Computer Arch.

Computer Systems 2nd Editon, Warford, J. Stanley

Chapter 4 Section 1 and 2
We can look at a specific computer and learn things just for it, ignoring other computers or we can look at a hypothetical computer to learn in general how all computers work. We will use a hypothetical machine called Pep/7. Neither is the best solution, but this will be the way we choose to do things. The notes that follow are on a hypothetical machine.
4.1 Hardware
   CentralProcessing Unit (CPU)
   The Pep/7 contains seven specialized registers in its CPU   

1. 4 bit status (NZVC)
2. 16 bit accumulator(A)
3. 16 bit index (X)
4. 16 bit base (B)
5. 16 Bit Program Counter (PC)
6. 16 Bit stack pointer (SP)
7. 24 bit instruction register (IR)

In the status register V and C bits hold information for overflow and carry. N and Z are for negative and zero. Accumulator A is where the results are stored. The rest of the registers , X, B, PC, and SP perform special functions.

   Main Memory
   Pep/7 computer contains 32,768 8 bit storage locations or 32, 768 Bytes. (32KBytes) The addresses are from 0 000 to 7FFF (o to 32,767)
   In the Pep/7 a Word is two adjacent bytes, i.e. 16 bits.
   When looking at the contents of an address and an address it is very easy to get the two mixed up.

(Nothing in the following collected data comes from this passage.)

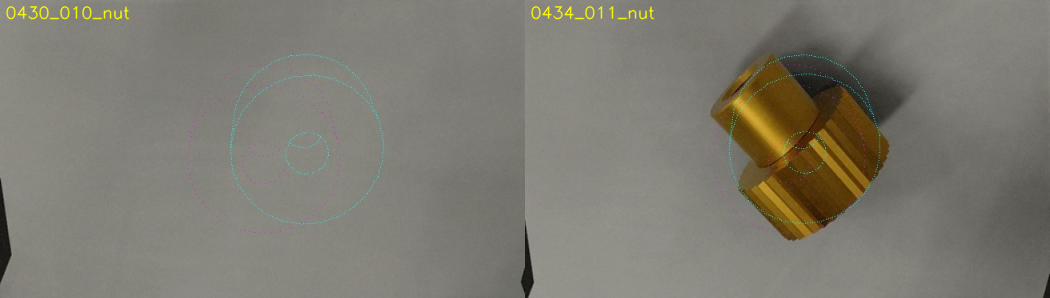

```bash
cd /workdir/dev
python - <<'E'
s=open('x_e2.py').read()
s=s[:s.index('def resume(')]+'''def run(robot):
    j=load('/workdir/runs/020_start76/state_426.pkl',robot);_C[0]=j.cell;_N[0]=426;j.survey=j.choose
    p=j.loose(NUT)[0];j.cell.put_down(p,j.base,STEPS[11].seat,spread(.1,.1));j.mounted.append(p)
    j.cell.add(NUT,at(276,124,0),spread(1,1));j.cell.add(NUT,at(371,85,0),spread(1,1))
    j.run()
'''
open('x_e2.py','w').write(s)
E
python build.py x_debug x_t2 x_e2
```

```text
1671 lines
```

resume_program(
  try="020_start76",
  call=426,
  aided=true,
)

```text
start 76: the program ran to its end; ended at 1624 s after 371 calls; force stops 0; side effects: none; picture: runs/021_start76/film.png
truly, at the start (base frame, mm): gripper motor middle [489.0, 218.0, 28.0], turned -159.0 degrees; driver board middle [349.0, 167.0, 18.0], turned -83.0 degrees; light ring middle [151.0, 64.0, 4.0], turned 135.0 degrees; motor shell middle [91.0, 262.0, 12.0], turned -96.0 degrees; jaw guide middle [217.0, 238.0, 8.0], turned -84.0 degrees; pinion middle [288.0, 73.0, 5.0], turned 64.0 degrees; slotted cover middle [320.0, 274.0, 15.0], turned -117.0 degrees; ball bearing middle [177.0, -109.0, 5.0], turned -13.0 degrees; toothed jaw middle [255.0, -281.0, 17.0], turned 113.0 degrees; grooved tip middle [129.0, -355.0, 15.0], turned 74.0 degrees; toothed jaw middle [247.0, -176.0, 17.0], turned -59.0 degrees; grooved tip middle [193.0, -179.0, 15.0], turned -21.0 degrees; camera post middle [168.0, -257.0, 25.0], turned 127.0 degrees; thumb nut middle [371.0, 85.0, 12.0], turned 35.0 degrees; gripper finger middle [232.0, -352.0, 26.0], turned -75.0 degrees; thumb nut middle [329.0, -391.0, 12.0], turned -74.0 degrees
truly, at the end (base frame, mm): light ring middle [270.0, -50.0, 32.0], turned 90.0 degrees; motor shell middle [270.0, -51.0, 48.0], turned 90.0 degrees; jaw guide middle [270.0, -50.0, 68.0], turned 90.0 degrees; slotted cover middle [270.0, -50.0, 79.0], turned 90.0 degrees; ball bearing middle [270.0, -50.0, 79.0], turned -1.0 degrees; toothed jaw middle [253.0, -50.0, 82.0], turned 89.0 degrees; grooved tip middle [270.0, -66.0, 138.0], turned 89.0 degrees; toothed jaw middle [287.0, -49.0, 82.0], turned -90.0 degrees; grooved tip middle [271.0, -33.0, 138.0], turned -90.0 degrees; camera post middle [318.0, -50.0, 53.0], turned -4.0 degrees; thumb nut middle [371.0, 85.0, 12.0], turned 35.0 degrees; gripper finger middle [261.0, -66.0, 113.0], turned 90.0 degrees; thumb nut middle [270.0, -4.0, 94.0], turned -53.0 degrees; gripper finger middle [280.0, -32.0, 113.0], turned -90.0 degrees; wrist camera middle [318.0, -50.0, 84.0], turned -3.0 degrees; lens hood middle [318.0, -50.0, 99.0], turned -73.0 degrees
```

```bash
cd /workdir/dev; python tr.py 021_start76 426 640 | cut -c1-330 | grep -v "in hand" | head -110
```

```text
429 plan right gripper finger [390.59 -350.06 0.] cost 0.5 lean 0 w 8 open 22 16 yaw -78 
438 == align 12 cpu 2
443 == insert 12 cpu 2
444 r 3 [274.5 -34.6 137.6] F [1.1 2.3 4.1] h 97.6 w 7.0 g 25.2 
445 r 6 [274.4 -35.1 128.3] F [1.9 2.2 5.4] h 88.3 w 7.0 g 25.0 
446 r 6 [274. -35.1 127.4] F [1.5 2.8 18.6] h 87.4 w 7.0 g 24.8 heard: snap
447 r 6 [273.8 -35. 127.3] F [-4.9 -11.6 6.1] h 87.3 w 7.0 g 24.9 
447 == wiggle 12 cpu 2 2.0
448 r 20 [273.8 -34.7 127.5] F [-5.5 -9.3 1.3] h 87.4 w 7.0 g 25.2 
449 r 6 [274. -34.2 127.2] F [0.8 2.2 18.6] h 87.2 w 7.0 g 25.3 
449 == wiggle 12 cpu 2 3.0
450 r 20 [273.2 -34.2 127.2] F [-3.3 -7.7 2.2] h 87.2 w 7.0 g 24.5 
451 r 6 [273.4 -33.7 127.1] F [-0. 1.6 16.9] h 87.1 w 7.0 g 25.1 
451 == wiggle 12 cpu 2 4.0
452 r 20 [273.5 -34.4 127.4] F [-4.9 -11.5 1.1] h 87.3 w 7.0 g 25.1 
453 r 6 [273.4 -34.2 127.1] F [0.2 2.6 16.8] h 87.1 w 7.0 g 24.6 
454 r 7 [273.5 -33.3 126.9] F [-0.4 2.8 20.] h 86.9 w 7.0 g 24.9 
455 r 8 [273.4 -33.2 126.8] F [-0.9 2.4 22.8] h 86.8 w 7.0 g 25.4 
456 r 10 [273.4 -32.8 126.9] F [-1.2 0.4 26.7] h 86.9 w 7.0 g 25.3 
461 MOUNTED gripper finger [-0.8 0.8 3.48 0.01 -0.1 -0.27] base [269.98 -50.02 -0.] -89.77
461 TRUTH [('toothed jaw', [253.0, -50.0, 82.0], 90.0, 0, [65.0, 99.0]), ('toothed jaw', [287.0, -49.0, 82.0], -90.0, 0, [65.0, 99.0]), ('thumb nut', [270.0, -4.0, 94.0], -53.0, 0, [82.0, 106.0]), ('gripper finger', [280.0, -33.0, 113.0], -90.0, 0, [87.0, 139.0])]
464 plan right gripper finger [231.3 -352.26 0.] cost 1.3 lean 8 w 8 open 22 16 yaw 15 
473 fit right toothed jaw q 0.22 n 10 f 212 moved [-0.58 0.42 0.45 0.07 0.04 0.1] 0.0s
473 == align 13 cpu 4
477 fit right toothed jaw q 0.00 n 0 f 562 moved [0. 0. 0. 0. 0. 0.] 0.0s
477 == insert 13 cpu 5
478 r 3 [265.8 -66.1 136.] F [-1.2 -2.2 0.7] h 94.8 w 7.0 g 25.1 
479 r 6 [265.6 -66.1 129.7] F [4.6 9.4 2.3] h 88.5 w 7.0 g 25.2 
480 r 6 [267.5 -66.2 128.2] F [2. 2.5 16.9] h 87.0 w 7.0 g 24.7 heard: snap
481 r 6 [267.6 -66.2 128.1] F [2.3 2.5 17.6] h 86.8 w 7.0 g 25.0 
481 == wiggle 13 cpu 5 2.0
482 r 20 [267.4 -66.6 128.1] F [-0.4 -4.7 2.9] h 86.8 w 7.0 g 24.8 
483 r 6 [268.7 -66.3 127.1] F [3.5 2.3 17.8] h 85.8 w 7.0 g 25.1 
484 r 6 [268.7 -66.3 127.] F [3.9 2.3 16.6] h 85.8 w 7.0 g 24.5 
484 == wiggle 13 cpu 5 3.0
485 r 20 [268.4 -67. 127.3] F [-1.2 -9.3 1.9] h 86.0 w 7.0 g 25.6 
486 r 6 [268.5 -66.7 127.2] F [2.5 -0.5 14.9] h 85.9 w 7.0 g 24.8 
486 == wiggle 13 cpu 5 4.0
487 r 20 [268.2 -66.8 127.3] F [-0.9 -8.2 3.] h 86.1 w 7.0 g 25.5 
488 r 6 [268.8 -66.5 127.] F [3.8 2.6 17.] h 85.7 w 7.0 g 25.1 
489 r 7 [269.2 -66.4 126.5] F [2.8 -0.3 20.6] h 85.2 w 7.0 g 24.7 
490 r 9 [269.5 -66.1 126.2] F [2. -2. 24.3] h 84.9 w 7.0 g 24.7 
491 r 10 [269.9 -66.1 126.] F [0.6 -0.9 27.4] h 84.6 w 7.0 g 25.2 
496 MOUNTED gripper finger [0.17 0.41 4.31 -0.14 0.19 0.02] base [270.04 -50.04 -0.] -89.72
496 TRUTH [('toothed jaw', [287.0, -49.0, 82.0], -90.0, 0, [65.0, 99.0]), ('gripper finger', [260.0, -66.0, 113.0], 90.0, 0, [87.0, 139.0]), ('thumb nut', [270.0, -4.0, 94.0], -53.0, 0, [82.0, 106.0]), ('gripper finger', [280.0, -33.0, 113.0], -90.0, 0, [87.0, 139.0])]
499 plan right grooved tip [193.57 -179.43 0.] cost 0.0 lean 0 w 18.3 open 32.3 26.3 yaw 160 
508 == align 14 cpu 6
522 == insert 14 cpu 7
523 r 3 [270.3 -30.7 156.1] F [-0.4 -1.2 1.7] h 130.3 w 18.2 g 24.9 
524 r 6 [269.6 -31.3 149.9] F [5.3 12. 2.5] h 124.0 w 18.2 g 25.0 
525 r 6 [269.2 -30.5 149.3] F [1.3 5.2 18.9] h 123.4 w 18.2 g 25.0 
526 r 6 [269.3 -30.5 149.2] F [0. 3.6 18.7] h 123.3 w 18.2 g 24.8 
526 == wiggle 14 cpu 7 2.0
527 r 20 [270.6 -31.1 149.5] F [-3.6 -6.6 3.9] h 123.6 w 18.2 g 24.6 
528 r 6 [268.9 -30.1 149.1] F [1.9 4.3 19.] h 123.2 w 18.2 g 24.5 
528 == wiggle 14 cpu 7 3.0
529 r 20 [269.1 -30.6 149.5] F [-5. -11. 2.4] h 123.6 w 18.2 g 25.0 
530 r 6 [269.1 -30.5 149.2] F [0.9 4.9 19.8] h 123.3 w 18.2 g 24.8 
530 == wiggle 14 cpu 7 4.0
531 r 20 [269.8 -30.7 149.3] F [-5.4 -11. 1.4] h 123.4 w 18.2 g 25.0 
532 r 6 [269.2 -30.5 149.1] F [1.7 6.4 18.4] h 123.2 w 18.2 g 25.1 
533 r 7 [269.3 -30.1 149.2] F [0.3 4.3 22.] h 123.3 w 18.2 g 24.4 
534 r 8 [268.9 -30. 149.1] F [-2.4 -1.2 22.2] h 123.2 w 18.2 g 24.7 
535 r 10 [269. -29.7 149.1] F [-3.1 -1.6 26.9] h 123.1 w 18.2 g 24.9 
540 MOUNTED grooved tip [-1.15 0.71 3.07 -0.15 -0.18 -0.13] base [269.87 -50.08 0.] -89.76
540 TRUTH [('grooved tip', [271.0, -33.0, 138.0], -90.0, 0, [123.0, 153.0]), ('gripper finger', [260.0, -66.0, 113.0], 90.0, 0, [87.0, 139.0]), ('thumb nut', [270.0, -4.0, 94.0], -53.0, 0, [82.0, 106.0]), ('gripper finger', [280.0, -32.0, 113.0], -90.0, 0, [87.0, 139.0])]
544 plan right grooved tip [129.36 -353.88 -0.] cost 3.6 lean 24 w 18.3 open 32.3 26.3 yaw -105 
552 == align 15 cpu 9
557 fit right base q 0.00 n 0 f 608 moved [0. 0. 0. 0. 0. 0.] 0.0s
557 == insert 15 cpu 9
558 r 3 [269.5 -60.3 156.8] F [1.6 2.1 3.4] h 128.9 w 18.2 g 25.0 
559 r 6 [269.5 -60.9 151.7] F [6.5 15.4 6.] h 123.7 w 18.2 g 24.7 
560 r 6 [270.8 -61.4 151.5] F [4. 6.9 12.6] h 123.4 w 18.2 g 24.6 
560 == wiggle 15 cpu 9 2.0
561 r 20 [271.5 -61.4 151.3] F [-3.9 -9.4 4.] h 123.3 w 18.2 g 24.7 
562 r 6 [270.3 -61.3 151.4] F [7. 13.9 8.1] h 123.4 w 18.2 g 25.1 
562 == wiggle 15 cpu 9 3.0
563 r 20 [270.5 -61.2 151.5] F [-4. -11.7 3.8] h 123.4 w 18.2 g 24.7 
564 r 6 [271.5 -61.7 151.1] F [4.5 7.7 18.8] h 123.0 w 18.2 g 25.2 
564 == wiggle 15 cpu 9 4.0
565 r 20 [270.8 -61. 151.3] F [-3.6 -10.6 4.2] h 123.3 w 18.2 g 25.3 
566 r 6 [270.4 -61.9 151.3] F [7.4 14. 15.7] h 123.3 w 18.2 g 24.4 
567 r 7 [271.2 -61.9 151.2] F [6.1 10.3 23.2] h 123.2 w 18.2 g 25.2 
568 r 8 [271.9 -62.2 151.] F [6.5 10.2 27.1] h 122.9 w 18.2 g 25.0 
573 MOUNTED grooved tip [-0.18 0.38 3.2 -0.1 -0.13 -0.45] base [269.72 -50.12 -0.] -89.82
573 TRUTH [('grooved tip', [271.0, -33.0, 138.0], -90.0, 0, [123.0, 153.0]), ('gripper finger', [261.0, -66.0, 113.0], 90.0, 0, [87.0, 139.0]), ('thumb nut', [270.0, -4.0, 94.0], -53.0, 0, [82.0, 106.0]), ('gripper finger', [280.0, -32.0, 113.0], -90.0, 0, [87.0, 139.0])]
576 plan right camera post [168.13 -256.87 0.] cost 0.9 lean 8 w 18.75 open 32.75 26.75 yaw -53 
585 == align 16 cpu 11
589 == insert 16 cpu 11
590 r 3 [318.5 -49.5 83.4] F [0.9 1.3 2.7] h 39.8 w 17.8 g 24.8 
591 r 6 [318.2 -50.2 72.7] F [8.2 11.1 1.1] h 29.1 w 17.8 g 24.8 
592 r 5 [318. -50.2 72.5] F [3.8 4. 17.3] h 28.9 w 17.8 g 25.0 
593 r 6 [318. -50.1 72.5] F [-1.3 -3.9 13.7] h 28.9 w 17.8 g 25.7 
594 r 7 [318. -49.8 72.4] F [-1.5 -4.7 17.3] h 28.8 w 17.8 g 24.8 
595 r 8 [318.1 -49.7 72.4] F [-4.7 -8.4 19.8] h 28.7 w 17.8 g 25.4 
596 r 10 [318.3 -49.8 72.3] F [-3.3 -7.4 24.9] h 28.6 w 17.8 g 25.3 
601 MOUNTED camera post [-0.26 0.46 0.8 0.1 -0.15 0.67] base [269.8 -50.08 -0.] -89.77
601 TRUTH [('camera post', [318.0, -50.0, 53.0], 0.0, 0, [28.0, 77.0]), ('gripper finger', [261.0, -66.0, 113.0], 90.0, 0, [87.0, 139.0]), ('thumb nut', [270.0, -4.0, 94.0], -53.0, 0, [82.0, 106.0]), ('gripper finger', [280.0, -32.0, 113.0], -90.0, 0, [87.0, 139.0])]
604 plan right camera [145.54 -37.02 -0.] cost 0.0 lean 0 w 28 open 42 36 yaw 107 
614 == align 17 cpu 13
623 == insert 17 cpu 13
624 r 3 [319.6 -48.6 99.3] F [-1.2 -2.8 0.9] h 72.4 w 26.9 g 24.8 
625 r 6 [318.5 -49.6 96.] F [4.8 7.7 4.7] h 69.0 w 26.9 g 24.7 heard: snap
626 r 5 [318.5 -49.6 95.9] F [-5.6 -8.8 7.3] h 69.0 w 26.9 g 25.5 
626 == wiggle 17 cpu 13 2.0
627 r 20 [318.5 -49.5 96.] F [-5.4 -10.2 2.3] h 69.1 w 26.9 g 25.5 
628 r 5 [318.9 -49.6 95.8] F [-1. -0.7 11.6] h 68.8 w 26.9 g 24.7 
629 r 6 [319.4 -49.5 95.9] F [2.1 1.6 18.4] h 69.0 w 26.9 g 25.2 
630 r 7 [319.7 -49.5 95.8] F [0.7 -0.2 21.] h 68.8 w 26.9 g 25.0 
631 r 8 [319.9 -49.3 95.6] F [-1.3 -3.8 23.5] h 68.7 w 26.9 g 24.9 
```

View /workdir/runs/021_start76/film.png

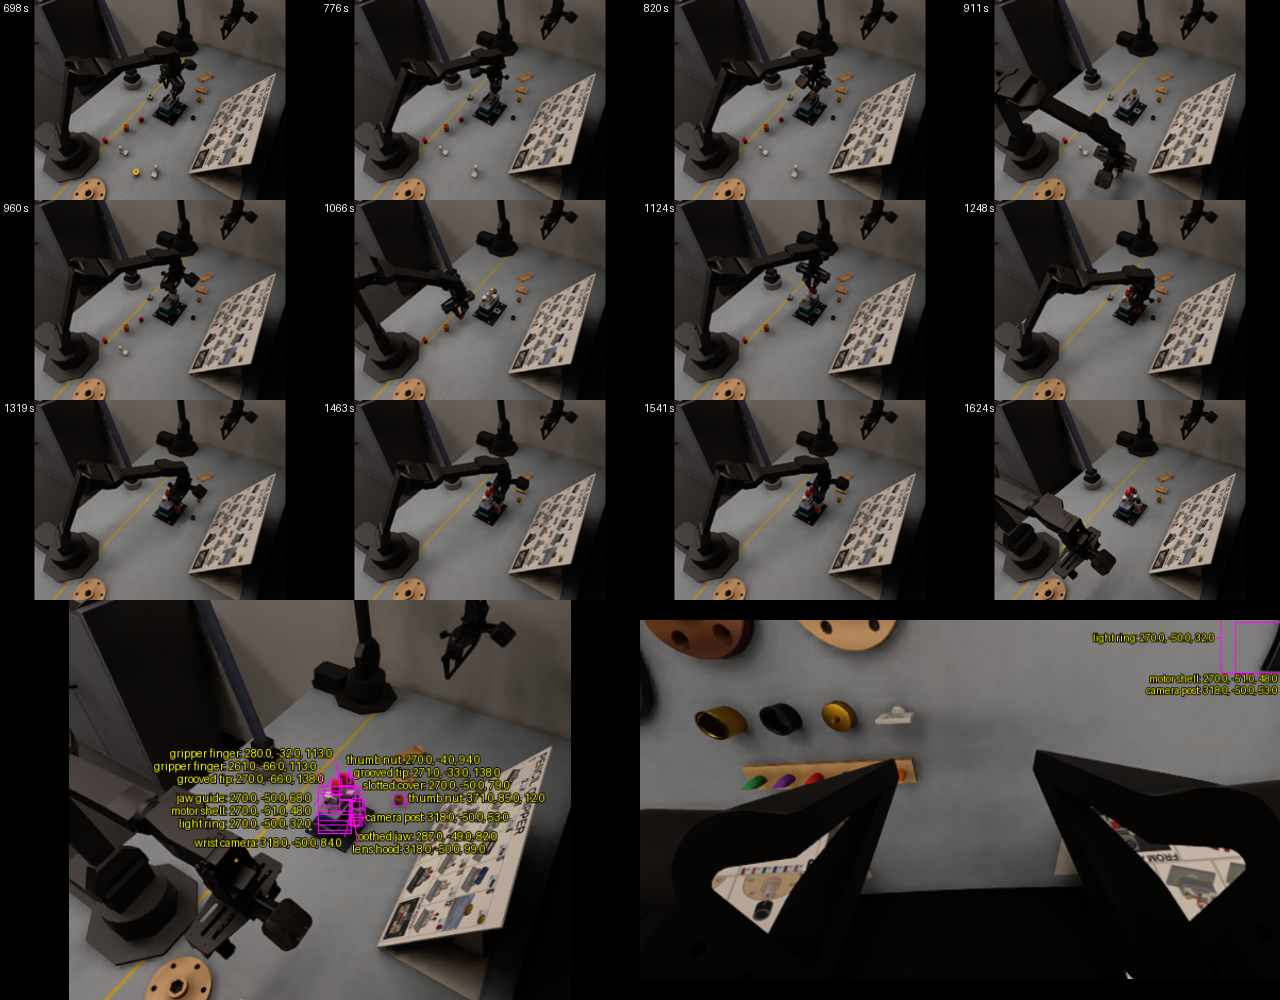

Be carefl not to do that. When written very ofter the format will be in Hexidecimal.
   Input Device
   The Pep/7 has two means of input, keyboard and file (gui will use a window)
   Output Device
   The Pep/7 has two means of exput, screen and file (gui will use a window)
   Data and Control
   Data flows from the input device to the bus by a control signal. The CPU has data flow in and out of it and sends the contol signals out. Main memory has data flow in and out and recives a signal to do so. Output receives data by the control signal.
   Instruction Format
    Since all computers have their own set of instructions wired into them ours wil be no different. We will have 32 instructions that we will use. Each instruction specifier is a single byte and then is followed by a operand specifier, a place where the action is going to take place either to or from. If they do not have an operand specifier they are called unuary instructions. The instructions would be built as follows

1. 5 bit operation code
2. 1 bit register specifier (which register it will effect)
3. 2 bit addrssing mode specifier

The register specifier is 0 if it will change A (Accumulator) or 1 if it will change X (index register). The 2 bit addressing mode is 00 for immediate, 01 for direct, 10 for stack relative, and 11 for Indexed. This is the register that will be affected.
4.2Character I/O and Direct Addressing
Input and output are done by the ASCII charachter set. Pressing a key sends a ASCII code to the bus and then to memory. At this level though all is done through address locations.
   Direct Addresing
   adressing mode specifier specifies the memory location that you will work with. 01 is direct addressing and the perand is the specified address. We will now look at 12 codes from the Pep/7

00000 Stop Execution

Stops the computer (Pep/7 computer that is)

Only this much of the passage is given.